Eles não estão parados no tempo, como se fossem peças de museu. Disputam espaços e narrativas para provar que antes mesmo do Brasil da Coroa – numa referência à chegada dos portugueses – já existia o país do cocar. Transitando com desenvoltura entre as tradições e a modernidade, os indígenas do século 21 usam e abusam das tecnologias digitais. Não é um processo de aculturação, como alguns ainda pensam.
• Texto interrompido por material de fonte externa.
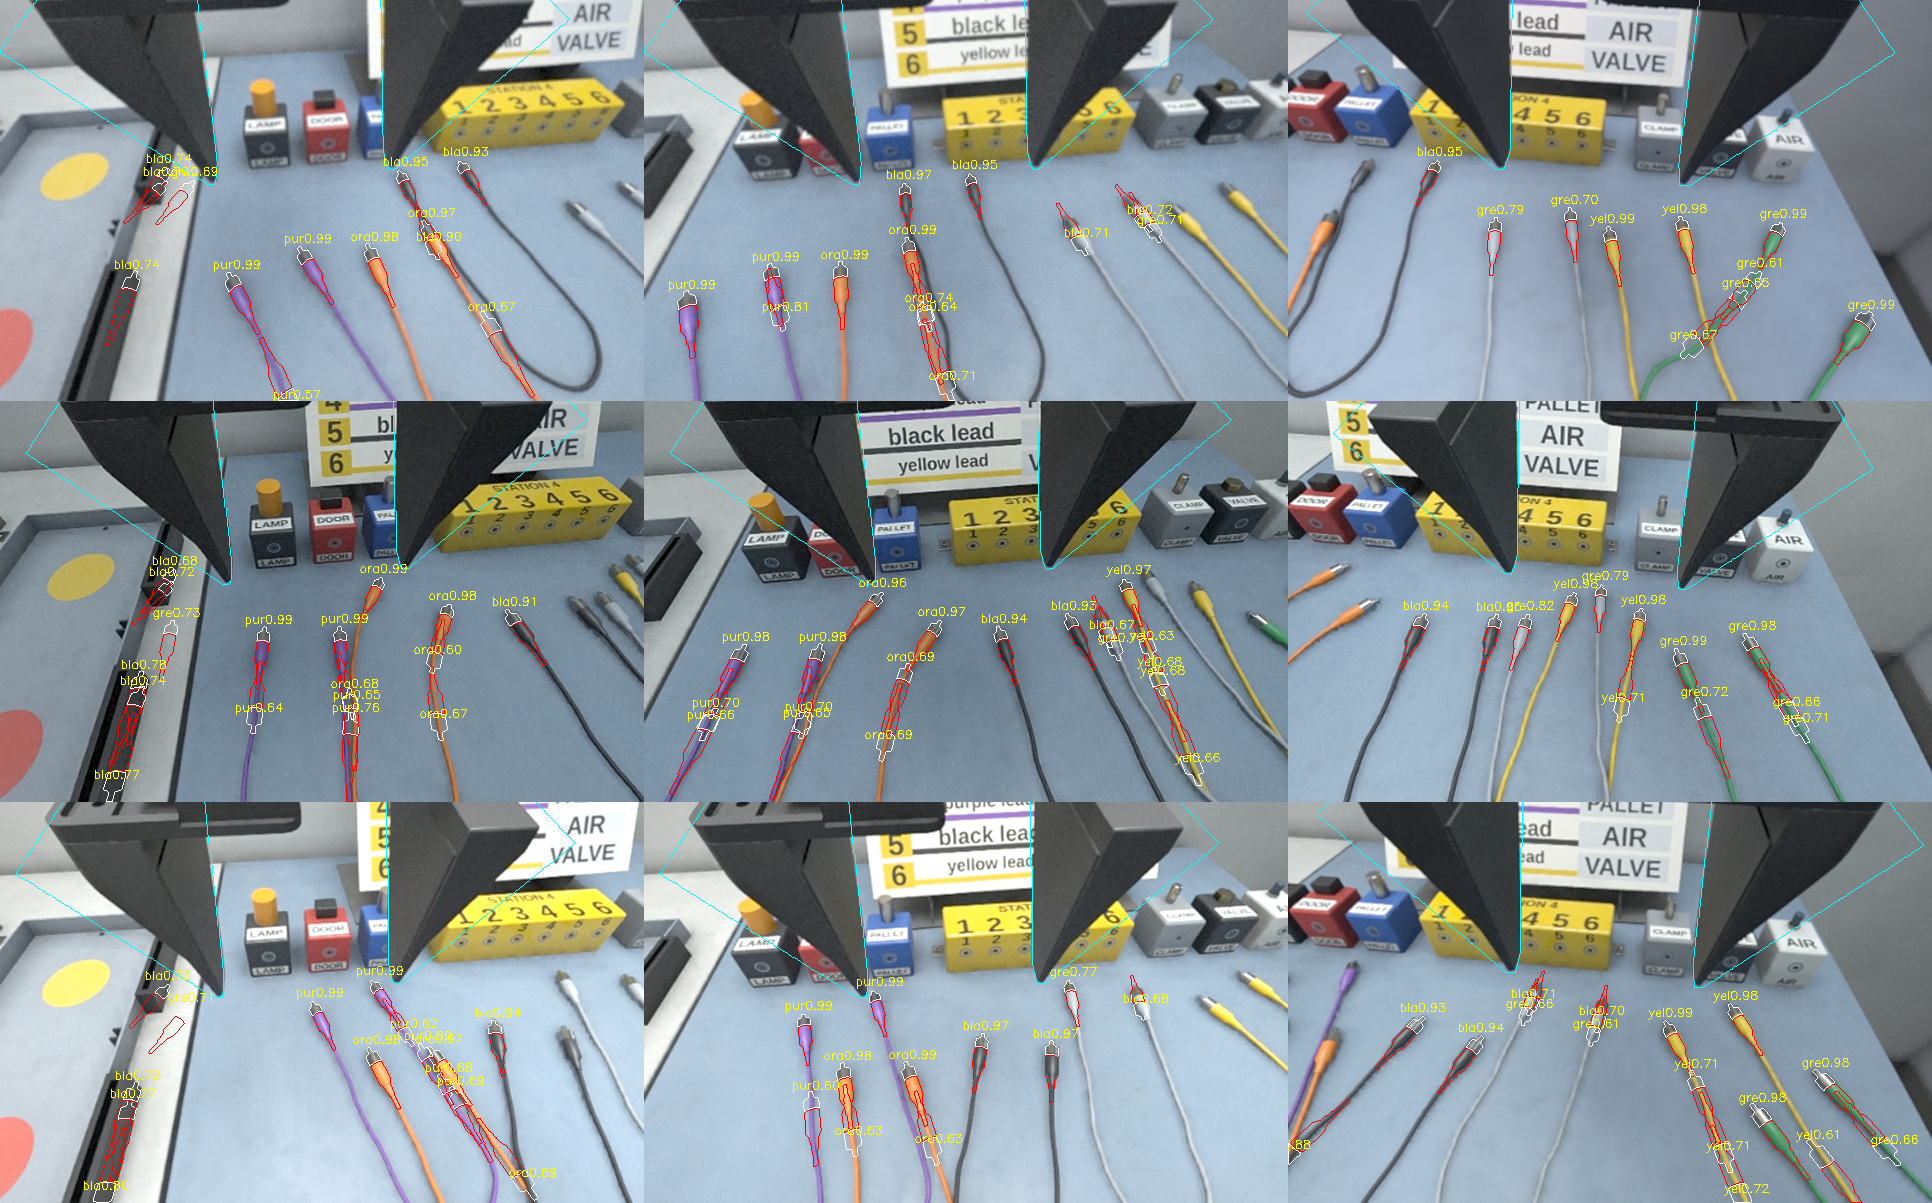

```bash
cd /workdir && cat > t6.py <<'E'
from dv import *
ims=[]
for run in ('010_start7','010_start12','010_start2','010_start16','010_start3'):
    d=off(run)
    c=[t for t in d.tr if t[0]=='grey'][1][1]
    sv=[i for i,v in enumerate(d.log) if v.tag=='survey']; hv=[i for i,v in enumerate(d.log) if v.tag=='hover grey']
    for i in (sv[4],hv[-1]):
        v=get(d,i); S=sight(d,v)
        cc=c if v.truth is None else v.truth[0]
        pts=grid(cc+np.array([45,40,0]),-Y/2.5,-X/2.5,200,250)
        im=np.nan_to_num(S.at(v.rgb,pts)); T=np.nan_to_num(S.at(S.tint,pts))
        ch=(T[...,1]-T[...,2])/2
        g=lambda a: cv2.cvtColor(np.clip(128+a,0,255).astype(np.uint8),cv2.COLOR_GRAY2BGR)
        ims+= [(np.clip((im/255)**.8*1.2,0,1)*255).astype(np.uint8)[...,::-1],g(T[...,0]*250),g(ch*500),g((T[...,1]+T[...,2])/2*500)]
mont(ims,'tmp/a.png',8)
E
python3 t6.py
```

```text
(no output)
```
É justamente o contrário. Como influenciadores digitais, lançam mão das redes sociais para contrapor estereótipos, preconceitos e racismo.

Leu essa? Aplicativo para demarcar território

Dos territórios para a web, “Papo de parente” é o primeiro podcast indígena da GloboPlay e é lá, no espaço virtual, que Célia Xakriabá e Tukumã Pataxó apropriaram-se do veículo de mídia para reivindicar seus direitos, reafirmar suas identidades e levar para o ciberespaço sua luta e resistência. “É pelo corpo indígena, pelo pensamento indígena, pelas vozes indígenas que descolonizamos nosso olhar”, responde Célia, quando questionada sobre as velhas questões que ainda permeiam o imaginário coletivo em relação aos povos indígenas.

Ela e Tukumã são jovens lideranças indígenas e influenciadores de peso – cada um deles com pouco mais de cem mil seguidores nas redes sociais. São eles quem comandam o programa da plataforma. A cada semana, os dois falam sobre cultura indígena por meio da agricultura, culinária, política, literatura, educação, festas, medicina e esportes tradicionais. Perguntas como se “deixamos de ser indígenas quando acessamos o mundo e outras coisas fora do território” ou “como alguém pode ser tornar indígena” ou, ainda, “quem é indígena no Brasil” são alguns dos questionamentos recorrentes que recebem nas redes sociais.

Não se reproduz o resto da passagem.